L'indépendance confisquée
Marquant son attachement indéfectible aux principes, Tayeb ne veut céder la moindre parcelle. Il use parfois de pirouettes avalées par des rires contagieux comme par exemple, « au lendemain de l'indépendance où il a bourlingué sans savoir précisément où il allait ». En 1963, il est au parti en qualité de responsable des relations extérieures. « Je n'y suis pas resté longtemps. Les gens qui rôdaient autour de Ben Bella ne m'intéressaient pas. J'ai profité d'une mission, en fait une invitation de mon homologue pour partir en France et y rester 4 mois. A mon retour, Ben Bella me confie la direction des affaires africaines à la présidence. Je n'ai tenu que 2 mois. Le climat de l'époque ne me plaisait pas alors j'ai préféré tout simplement reprendre ma liberté. » Loin de la politique, Tayeb se retrouve employé chez Fiat Algérie, pendant 3 ans, avant de rejoindre son frère Larbi, chargé de la sécurité aéronautique.
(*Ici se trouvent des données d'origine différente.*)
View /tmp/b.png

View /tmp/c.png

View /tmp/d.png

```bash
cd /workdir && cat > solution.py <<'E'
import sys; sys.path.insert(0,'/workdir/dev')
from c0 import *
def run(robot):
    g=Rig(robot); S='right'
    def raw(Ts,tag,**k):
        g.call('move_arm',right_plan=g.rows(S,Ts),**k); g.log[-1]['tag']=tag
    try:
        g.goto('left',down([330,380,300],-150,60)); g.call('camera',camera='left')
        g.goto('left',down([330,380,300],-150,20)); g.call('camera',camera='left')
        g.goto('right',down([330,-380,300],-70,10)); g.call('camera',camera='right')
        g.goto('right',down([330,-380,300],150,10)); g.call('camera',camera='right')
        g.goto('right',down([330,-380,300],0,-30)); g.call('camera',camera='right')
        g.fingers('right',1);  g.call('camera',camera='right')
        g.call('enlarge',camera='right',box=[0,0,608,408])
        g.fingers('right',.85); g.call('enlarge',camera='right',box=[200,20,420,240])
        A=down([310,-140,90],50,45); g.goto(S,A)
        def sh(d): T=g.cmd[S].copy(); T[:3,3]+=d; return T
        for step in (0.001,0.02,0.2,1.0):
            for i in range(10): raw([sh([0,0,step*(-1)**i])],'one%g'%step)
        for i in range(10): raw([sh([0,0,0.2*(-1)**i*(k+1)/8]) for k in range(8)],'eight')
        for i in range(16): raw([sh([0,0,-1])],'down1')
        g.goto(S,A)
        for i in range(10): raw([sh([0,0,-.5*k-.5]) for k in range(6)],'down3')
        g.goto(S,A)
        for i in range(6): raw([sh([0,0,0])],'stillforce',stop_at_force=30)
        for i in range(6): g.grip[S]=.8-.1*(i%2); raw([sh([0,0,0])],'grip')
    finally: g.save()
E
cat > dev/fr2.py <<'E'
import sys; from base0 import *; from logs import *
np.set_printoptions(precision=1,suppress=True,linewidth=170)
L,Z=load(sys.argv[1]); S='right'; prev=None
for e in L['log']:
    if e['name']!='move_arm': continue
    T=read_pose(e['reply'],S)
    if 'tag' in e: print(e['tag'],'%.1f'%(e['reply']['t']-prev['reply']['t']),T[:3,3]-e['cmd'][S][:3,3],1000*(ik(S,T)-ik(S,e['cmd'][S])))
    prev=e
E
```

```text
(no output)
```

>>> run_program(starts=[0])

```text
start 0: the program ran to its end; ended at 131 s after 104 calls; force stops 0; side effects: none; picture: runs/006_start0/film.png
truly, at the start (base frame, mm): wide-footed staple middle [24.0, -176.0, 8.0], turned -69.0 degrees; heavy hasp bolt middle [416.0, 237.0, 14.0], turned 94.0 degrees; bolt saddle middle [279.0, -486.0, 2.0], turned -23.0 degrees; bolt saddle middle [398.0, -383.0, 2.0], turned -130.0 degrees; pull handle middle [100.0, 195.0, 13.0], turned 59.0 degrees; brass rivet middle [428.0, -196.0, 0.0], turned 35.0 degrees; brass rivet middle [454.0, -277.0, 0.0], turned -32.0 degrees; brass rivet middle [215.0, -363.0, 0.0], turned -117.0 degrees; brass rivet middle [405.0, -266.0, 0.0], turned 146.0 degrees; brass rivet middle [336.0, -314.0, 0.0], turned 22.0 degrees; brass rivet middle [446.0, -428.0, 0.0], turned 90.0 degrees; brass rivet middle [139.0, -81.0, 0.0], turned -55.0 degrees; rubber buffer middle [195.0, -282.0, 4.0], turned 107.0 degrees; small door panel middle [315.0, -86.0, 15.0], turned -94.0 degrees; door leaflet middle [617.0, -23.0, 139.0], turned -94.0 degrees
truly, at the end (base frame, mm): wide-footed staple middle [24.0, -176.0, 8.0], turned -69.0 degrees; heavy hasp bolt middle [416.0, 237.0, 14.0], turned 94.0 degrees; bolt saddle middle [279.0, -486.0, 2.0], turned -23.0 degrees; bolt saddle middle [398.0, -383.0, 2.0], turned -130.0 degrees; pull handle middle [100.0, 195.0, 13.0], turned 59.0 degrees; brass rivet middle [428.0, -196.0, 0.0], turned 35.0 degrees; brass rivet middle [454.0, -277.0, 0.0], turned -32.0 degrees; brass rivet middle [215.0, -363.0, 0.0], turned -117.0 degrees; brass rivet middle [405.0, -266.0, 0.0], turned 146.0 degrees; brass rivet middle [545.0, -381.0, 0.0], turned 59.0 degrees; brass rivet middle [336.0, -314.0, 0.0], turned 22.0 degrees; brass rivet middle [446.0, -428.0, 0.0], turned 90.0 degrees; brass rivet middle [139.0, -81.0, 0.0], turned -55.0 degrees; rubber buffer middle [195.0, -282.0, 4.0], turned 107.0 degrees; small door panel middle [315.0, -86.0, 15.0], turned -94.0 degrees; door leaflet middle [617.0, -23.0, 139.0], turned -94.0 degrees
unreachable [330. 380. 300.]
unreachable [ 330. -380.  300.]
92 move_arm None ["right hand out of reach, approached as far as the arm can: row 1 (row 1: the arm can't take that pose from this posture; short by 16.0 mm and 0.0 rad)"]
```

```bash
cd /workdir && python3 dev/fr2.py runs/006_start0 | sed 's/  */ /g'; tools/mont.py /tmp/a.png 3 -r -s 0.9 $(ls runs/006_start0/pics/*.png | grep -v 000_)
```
Il y restera 2 ans. Puis, c'est le départ pour Oran où il travaillera dans l'import-export avec un ami commandant. « Les affaires ne marchaient pas très bien. J'ai dû revenir à Alger. Depuis quelques années, je me contente de ma petite retraite. » Des regrets ? « Pourquoi donc… quand l'amour de la patrie vous prend aux tripes à l'âge de 15 ans, quand vous savez ce que militance veut dire, la lutte pour la liberté et la justice, vous ne vous posez plus de questions ! C'était une époque, un contexte et une cause juste à défendre. On l'a fait sans regrets et sans état d'âme », tranche-t-il. Mais tout ce militantisme, tous ces sacrifices ont-ils ouvert des portes ? « Sincèrement, je ne m'attendais pas à ce que la trajectoire soit celle qu'on a suivie, malgré nous, depuis l'indépendance. Celui qui avait écrit, je crois que c'est Ferhat Abbas L'indépendance confisquée, n'avait vraiment pas tort. Pourtant, dans ma prime jeunesse, je ne portais pas dans mon cœur cet homme qui ne défendait que mollement l'indépendance de l'Algérie. Par la suite, j'ai eu le privilège de le connaître. C'est un grand homme, un visionnaire qui avait entièrement raison. » Puis, Tayeb de replonger dans son monde. Pas la peine de s'attendre à des révélations. Et en plus, il nous avertit : « Tout ce qui a été dit, gardez-le pour vous. »
PARCOURS
Naït Amar Mohamed Tayeb dit Belhadj est né le 24 janvier 1929 à Ighil Ali, dans la Petite Kabylie. Elève studieux, il fera le lycée Carnot de Tunis avant de poursuivre ses études de mathématiques à Paris dès 1948. Bon bilingue, il a des connaissances très poussées en théologie, résultat de son passage à la fameuse université Zitouna de Tunis. Bachelier en 1947, il est vite repéré par le PPA qui l'engage et le forme. En 1953, il participe au Festival de la jeunesse et des étudiants à Bucarest en Roumanie. C'est un cadre accompli qui s'engagera dans la lutte, dans les différents postes où il a été désigné notamment au Maroc, en Italie et en Allemagne. A l'indépendance, Tayeb ne restera pas longtemps dans le giron de la politique, « domaine de croche-pieds et des intrigues ». Il n'a aucun regret et se dit prêt à refaire le même itinéraire s'il en était besoin. Cela ne l'empêche pas d'avoir un regard critique sur l'Algérie de 2007 qui « aurait certainement mérité mieux ».